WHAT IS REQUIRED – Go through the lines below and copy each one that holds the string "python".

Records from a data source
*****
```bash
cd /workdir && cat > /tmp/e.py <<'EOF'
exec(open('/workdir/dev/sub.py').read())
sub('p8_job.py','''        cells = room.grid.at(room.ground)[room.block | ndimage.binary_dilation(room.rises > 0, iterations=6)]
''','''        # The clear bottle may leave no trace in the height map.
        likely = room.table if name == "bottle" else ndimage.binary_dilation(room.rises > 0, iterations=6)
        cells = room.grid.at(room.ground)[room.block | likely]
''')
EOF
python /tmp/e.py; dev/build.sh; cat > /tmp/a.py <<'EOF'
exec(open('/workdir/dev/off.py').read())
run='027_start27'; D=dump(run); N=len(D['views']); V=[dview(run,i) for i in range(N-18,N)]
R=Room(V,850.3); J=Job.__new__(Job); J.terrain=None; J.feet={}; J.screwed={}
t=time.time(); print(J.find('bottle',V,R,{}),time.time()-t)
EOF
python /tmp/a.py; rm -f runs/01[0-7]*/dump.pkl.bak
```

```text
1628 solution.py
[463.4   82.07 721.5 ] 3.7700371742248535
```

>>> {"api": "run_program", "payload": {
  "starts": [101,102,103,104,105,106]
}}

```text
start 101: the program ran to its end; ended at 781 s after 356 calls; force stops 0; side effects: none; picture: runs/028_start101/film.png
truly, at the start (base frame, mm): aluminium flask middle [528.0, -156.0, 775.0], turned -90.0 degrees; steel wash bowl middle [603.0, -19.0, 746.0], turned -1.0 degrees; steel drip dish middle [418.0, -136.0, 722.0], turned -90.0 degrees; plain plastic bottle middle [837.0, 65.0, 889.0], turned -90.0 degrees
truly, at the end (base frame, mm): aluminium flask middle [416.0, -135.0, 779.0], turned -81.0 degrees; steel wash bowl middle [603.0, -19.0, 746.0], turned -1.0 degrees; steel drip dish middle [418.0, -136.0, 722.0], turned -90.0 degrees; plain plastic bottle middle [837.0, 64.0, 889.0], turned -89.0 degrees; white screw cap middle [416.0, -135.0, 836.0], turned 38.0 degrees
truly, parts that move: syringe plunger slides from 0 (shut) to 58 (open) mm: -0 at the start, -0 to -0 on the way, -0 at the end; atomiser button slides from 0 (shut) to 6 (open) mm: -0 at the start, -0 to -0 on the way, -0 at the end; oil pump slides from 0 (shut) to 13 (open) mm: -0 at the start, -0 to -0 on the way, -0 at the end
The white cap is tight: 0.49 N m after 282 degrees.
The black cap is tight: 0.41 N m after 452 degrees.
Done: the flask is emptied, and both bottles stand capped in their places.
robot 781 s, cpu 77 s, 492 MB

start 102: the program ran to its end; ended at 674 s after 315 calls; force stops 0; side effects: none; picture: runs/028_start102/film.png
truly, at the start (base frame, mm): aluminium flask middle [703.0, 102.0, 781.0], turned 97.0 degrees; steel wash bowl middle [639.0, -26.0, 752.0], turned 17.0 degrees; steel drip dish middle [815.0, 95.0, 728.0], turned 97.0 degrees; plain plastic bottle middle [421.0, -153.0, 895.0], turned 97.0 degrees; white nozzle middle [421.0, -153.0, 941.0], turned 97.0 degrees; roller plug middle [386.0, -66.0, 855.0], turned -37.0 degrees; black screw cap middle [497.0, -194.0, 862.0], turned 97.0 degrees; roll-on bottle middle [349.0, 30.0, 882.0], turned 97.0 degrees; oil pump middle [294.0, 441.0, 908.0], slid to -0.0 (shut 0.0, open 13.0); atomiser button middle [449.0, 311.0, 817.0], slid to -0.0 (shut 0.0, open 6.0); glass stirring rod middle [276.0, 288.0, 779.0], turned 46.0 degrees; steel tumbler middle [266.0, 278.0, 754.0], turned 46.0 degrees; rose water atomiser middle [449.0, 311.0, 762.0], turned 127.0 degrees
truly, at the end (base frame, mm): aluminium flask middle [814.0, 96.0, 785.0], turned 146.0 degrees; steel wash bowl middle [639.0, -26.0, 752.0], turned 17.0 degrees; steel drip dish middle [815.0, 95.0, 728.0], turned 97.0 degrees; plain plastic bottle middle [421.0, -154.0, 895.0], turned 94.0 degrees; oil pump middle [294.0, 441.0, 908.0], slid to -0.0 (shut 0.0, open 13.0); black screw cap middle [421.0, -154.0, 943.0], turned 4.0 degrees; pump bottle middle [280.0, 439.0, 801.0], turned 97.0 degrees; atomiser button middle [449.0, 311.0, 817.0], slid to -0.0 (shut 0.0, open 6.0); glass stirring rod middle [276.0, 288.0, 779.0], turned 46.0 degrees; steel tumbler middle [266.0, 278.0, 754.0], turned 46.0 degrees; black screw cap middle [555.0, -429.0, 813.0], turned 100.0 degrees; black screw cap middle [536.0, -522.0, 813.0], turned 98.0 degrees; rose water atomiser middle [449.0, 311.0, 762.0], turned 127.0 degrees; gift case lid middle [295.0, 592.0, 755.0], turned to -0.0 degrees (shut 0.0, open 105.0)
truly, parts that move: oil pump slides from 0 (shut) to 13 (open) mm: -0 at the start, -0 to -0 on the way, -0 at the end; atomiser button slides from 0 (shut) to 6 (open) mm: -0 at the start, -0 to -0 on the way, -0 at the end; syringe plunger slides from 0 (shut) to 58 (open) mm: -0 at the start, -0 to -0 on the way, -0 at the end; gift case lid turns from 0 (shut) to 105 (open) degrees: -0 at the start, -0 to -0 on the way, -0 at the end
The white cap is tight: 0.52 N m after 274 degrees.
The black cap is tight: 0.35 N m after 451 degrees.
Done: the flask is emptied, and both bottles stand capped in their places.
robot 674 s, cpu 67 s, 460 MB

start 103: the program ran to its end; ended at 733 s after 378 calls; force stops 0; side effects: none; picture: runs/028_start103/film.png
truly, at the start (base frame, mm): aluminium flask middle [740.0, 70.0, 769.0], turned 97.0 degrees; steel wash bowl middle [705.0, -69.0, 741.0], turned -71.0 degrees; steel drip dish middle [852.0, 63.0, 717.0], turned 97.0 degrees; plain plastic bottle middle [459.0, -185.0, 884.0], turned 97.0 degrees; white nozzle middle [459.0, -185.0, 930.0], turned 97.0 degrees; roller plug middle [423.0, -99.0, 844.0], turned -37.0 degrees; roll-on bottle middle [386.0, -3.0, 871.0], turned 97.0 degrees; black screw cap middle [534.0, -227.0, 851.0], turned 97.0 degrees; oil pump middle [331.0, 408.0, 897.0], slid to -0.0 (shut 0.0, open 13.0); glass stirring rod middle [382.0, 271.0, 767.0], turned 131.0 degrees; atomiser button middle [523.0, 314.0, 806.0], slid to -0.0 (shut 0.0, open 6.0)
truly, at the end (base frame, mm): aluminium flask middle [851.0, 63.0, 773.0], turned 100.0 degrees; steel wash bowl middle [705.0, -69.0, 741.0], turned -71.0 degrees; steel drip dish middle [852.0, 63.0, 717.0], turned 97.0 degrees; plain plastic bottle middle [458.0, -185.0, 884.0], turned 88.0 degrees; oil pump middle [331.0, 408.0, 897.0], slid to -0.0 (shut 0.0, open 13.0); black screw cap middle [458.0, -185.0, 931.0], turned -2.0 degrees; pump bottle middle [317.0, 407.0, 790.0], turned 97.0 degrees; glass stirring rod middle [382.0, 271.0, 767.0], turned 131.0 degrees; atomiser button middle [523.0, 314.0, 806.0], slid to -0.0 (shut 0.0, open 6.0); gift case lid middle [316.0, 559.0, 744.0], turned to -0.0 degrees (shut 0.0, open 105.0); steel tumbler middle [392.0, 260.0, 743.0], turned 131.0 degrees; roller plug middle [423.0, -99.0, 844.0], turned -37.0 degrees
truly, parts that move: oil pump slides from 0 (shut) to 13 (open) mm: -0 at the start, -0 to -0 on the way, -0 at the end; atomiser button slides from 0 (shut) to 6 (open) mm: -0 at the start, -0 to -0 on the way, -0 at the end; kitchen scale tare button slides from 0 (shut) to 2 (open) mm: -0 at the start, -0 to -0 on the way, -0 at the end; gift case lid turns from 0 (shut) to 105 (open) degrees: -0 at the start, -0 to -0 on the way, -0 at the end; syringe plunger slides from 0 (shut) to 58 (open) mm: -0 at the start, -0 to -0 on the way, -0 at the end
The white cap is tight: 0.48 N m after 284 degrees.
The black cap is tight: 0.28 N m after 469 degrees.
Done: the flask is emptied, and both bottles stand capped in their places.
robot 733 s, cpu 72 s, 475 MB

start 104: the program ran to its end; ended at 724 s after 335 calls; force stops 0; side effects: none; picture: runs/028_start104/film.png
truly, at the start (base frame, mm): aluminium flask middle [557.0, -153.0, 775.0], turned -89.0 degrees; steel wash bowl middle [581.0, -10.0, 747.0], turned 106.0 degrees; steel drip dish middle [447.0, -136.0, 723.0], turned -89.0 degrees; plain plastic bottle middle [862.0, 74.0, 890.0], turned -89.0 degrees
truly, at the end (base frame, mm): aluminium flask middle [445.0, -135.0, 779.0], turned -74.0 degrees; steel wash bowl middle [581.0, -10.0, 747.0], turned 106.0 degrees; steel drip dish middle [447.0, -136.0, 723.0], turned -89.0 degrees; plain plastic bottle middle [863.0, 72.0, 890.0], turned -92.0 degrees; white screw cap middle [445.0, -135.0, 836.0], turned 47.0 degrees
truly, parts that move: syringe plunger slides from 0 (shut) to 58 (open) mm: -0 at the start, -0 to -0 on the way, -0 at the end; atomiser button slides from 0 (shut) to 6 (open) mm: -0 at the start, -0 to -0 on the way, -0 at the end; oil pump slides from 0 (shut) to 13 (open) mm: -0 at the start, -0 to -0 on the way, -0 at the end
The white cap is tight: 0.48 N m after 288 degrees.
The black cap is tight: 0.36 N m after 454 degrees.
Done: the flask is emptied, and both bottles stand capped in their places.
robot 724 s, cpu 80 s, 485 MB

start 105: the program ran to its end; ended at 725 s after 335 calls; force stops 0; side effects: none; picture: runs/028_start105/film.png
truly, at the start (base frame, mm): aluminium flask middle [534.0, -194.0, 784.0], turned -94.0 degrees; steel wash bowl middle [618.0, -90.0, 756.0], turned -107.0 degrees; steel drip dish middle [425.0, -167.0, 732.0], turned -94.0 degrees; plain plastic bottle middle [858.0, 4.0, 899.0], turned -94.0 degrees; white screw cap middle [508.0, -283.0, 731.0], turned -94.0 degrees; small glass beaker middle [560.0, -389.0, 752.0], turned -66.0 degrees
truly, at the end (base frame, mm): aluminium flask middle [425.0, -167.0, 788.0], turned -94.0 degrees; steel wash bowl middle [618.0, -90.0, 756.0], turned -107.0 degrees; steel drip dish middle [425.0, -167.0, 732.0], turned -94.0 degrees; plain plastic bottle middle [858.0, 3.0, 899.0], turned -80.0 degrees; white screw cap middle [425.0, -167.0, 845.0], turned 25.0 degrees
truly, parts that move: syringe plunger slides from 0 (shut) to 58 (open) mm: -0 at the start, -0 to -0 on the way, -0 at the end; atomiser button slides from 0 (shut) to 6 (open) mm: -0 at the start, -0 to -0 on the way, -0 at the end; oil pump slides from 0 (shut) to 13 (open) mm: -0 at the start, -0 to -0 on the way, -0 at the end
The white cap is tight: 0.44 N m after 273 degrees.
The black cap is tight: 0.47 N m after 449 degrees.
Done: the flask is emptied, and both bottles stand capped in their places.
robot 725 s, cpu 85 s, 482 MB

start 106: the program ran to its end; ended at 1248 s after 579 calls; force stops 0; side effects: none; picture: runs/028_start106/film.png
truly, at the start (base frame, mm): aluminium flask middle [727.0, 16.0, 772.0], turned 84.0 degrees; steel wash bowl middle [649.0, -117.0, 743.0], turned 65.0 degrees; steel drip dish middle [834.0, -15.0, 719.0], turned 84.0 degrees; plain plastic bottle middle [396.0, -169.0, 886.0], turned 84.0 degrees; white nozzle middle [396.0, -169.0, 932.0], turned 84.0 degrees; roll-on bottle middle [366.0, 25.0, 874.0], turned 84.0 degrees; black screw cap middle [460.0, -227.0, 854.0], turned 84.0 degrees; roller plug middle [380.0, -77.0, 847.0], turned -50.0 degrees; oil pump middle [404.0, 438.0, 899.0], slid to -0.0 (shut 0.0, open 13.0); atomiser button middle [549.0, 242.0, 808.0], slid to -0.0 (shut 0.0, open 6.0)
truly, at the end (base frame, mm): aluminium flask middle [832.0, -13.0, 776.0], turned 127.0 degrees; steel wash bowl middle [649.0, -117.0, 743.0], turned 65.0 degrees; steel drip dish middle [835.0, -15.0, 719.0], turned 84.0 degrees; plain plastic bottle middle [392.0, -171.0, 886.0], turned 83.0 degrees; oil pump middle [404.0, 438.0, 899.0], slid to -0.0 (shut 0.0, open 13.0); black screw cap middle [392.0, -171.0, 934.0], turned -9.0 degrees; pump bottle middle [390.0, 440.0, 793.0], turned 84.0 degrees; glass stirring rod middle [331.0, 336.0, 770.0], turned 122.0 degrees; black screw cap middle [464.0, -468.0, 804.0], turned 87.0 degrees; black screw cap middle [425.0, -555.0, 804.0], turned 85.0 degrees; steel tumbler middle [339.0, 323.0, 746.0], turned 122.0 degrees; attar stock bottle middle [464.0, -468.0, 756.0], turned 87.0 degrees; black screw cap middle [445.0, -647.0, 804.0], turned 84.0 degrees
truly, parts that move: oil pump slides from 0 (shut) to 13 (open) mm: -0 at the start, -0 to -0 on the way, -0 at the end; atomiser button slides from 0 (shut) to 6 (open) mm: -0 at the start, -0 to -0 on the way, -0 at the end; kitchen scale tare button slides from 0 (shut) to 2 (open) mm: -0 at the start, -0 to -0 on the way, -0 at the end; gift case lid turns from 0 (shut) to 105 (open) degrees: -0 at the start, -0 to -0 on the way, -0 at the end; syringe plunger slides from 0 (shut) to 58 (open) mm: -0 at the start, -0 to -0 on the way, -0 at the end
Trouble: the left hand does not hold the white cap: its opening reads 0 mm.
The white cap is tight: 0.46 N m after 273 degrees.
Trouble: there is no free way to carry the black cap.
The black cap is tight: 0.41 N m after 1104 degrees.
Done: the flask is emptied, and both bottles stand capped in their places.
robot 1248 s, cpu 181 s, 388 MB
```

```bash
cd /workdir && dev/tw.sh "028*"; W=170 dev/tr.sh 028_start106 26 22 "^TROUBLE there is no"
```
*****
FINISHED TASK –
python /tmp/e.py; dev/build.sh; cat > /tmp/a.py <<'EOF'
python /tmp/a.py; rm -f runs/01[0-7]*/dump.pkl.bak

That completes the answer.